Monday, September 7, 2015

Last Hurdle (1953_

Last Hurdle
F.K. Brown, il. Peter Spier
1953, Thomas Crowell (not shown)

With a sigh, she tipped her head back and stared up at the soaring board sides of the barn. Sunlight slid down through the open half of the stable door to bathe the big box stalls with light. In her imagination, she saw heads moving among the shadows behind the barred upper halves of the stalls, and she could almost hear the soft fluttering of nostrils, the stamp of hoofs.

Katherine Nelson’s family has moved to a falling-down farm, and although she has never been on or near a horse, she is determined to acquire one. She’s already stalking the local horse owners, showing up when a nearby farmer is taking his team in for the day and beguiling a ride:

Half of her mind kept singing “This is the first time I’ve ever been on a horse! I’m riding a horse – a horse!” while the other half kept trying to remember all the things she had read in her horse books: how to grip with the knees, how to hold the reins in both hands, how to keep the ankles straight, heels down. But she was far too excited to think very clearly, so she just sat there, smiling happily to herself and riding.

Kathy and obliging little brother Ned join finances to liberate an abused, neglected horse from a careless owner, with the encouragement of hired man Willie.  Their parents, initially amused at their game, realize suddenly that the kids aren’t just being imaginative, they actually did manage to buy a horse.

“You what?” her mother shrieked, rising from her chair and almost tipping it over in her haste. “You did what? What on earth are you talking about?”

Kathy names the black horse with a white face Baldy, and nurses him back to health.  And naturally, her thoughts turn to further achievement.  Now that Baldy’s healthy again, she begins to jump him and plots to enter him in a local show.  The show, held at a country club over the Memorial Day weekend, is very obviously over Kathy’s head – just figuring out what classes to enter him in is difficult, and at every step, Kathy has doubts.

She imagined herself falling off at the first jump; she heard the spatter of laughter from the stands and the echo of a derisive bugle. Only too clearly, she saw Baldy plowing through the rails, sending splintered wood flying in all directions.

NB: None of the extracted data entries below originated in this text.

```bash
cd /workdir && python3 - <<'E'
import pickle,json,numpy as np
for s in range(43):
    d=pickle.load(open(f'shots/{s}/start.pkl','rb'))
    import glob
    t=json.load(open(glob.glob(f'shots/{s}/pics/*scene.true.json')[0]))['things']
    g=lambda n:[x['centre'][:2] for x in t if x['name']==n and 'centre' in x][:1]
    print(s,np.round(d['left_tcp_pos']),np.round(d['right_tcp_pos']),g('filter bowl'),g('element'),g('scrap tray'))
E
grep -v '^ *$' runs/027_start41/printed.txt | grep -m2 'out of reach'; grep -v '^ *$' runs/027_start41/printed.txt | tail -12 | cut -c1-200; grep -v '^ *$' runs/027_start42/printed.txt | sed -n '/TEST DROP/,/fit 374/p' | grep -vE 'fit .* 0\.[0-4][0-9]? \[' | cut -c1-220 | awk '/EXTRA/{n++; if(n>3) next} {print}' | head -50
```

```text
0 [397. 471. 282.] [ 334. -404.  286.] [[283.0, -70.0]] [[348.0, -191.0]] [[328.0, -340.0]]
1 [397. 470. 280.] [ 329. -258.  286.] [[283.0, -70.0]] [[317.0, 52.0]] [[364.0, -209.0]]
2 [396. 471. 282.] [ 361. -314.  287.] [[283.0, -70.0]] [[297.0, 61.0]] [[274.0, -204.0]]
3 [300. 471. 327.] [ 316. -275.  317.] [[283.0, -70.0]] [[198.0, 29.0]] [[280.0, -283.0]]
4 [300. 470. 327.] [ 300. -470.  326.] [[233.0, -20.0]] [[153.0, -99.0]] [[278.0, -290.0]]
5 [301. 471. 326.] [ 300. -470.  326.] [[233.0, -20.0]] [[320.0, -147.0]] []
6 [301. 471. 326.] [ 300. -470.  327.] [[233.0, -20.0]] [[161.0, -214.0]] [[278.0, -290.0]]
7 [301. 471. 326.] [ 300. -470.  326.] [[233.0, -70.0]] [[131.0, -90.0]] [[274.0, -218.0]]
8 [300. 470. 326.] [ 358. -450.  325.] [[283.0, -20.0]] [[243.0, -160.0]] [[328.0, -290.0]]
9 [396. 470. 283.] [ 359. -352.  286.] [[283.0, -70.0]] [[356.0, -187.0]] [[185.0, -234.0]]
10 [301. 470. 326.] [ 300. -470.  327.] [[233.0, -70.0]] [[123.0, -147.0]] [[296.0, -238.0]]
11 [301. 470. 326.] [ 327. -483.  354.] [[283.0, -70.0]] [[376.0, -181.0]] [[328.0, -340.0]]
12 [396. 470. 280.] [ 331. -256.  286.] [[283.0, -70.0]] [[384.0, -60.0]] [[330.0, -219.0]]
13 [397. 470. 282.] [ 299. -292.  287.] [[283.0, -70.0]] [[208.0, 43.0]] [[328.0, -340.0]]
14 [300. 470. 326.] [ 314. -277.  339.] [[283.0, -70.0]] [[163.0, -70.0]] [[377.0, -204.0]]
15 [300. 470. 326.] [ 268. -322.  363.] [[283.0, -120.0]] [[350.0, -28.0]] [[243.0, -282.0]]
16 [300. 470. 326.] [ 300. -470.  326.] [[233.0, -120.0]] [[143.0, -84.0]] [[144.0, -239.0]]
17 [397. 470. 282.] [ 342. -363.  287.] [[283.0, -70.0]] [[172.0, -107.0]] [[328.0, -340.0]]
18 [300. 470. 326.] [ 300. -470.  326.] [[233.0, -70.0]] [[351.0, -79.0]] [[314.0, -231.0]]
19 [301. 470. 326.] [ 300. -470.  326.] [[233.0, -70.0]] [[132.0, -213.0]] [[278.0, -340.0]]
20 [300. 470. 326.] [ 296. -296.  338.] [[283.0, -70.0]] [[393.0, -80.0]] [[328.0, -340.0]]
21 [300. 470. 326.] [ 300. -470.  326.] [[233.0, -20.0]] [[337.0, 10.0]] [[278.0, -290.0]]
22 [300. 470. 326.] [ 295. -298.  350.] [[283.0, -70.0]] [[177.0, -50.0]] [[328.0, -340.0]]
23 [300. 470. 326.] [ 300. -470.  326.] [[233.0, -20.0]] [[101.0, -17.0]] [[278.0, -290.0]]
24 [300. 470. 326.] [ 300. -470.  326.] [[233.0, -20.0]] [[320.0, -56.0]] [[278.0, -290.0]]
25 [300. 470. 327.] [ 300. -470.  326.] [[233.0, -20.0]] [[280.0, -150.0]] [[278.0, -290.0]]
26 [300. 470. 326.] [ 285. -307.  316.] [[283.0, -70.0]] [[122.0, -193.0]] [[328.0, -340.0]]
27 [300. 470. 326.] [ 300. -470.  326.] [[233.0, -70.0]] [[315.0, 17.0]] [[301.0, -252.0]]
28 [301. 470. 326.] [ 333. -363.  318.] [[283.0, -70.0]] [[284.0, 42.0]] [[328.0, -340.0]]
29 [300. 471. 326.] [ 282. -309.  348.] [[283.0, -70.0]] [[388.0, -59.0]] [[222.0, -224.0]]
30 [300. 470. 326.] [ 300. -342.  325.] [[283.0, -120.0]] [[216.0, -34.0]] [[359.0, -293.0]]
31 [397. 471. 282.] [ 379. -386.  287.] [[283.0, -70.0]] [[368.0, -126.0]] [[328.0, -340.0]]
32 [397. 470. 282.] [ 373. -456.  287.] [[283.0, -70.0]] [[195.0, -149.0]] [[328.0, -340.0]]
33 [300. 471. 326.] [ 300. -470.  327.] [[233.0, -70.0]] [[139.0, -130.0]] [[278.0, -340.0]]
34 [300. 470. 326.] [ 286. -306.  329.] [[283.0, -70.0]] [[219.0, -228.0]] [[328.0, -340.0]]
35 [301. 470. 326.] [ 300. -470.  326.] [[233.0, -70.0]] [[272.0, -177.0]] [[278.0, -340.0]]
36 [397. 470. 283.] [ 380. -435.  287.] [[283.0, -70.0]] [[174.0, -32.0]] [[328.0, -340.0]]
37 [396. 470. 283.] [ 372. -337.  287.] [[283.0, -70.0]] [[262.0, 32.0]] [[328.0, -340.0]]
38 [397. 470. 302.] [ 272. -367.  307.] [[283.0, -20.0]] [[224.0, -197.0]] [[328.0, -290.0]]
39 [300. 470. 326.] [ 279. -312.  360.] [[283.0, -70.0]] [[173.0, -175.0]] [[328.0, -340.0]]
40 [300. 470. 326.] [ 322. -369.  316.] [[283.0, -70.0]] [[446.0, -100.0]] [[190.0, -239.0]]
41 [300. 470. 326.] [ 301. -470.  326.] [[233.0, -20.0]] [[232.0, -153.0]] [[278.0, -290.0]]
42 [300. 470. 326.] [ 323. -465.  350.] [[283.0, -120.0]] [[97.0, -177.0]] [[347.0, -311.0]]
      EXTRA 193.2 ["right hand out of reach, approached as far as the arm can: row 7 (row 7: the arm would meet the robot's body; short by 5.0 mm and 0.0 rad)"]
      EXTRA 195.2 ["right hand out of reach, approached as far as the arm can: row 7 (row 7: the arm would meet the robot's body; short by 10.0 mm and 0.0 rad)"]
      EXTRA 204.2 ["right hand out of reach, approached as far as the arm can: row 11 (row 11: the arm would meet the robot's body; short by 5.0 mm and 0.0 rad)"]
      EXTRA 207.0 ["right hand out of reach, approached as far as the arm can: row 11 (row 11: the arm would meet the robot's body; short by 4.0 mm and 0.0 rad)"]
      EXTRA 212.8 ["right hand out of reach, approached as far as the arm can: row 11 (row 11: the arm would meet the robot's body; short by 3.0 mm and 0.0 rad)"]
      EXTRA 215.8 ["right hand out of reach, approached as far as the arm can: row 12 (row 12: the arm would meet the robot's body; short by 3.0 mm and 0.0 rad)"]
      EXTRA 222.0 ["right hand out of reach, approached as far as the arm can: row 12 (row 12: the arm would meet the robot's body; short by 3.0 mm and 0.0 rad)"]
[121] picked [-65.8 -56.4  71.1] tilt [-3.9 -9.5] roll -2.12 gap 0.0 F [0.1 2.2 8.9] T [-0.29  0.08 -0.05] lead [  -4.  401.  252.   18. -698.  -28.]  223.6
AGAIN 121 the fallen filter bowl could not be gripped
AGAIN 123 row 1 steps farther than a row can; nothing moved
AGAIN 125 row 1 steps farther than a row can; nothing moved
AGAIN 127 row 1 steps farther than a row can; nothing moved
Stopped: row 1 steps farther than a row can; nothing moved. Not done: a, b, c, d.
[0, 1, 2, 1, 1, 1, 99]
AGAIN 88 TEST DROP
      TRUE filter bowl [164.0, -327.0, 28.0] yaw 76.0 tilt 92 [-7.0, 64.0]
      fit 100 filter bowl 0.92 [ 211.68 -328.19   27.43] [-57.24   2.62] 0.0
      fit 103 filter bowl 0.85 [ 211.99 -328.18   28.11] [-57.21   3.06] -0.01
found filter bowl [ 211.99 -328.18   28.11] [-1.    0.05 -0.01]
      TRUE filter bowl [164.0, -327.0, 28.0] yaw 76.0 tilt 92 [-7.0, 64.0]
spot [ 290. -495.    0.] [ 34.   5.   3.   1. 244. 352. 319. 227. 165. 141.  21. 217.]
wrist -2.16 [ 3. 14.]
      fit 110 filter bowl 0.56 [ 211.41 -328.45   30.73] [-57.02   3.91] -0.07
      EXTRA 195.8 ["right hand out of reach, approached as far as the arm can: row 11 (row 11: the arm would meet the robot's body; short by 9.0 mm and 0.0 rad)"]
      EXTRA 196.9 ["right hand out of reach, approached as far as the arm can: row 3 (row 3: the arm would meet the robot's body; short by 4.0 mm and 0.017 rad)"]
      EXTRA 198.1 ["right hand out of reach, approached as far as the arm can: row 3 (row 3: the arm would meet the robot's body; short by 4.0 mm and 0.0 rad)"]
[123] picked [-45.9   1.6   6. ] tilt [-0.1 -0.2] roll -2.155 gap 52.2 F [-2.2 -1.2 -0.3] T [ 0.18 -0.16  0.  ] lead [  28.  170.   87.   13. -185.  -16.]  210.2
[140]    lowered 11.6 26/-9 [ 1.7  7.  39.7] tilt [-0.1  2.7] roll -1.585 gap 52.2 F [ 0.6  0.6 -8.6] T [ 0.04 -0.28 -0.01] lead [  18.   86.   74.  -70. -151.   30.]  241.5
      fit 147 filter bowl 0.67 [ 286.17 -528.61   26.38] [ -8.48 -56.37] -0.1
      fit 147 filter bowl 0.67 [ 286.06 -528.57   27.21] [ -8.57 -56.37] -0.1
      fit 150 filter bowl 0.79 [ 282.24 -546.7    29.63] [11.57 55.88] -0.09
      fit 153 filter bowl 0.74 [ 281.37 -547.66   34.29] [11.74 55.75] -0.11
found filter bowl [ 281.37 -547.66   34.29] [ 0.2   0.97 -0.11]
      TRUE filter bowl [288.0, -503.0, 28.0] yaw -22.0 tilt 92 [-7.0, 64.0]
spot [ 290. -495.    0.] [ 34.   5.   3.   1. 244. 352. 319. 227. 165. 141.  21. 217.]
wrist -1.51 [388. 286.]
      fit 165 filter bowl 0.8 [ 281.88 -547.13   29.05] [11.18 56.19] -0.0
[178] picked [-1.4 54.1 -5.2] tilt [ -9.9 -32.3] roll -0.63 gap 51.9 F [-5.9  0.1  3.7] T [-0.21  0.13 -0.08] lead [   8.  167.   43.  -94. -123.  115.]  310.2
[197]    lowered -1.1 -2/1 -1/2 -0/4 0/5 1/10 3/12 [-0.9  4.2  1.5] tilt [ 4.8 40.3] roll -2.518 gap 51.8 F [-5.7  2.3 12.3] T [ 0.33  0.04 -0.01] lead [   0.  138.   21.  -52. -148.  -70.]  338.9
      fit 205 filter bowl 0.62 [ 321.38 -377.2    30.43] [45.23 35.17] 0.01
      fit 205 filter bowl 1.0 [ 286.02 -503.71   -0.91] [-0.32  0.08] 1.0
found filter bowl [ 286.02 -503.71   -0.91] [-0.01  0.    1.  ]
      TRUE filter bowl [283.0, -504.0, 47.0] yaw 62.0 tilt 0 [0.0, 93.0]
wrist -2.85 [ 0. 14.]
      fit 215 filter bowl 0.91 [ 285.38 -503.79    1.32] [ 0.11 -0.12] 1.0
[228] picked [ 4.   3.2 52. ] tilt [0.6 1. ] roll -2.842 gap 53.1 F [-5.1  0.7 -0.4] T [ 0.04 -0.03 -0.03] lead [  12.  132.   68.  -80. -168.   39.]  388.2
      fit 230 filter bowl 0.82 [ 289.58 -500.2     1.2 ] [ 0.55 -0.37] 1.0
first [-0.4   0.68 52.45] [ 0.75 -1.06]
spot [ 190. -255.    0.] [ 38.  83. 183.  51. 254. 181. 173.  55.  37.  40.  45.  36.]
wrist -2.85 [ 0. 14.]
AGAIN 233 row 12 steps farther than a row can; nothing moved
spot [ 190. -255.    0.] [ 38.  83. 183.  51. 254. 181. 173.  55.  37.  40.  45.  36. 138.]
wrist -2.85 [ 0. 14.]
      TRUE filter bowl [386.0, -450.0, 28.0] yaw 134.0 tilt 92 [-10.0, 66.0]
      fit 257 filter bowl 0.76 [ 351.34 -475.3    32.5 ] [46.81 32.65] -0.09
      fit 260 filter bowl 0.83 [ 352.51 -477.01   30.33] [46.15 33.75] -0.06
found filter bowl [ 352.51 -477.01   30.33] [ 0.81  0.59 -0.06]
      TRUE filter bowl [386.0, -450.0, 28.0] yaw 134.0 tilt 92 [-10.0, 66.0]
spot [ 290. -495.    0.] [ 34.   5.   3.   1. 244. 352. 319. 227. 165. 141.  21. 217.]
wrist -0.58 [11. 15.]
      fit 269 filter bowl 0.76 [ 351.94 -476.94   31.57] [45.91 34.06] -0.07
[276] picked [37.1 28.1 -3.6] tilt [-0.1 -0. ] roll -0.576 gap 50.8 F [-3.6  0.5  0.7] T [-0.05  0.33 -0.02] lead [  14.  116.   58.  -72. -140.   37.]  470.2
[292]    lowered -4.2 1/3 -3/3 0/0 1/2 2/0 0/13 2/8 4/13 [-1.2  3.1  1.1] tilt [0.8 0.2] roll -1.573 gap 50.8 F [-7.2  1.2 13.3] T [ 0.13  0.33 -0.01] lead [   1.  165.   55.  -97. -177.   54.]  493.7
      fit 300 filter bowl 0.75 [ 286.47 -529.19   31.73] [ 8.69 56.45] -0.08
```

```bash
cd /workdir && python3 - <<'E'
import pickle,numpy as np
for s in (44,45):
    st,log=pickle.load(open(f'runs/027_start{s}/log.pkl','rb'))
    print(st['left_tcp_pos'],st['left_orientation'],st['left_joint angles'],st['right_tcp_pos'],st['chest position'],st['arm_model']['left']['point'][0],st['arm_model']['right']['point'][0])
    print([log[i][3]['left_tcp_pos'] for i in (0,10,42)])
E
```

And even before the show starts, Kathy runs into more problems.  There is, of course, a happy ending with a victorious Kathy already starting to dream of more horses.
Brisk pace, nice style and funny little drawings.  Well worth a read.

Other editions
1953 Crowell
1970 Apollo paperback
1988 Linnet Books

About the Author
Frieda Kenyon Brown (1920-2011)
Brown was born in Philadelphia to a father named, wonderfully, Benjamin Franklin II (whose son was named Benjamin Franklin III); her unusual middle name was her mother’s maiden name.  Raised on an apple farm, she loved farm life.  She attended Bryn Mawr College and joined the American Red Cross during World War II. She was awarded the Medal of Freedom for her work in field hospitals in France and Germany with the 3rd Army, and married Lt. William Douglas Brown in 1945.  His military career kept them on the move, but after he retired, they followed her father to North Carolina, where Brown finally got a farm of her own in Pisgah Forest. She had 2 children.  

As a writer, she mostly collaborated on nonfiction with Claude Frazier Albee, as well as writing under the pseudonym F.K. Franklin. This appears to be her sole horsey book.

The 2012 film version of the popular 2008 young adult novel The Hunger Games was filmed in the Pisgah National Forest.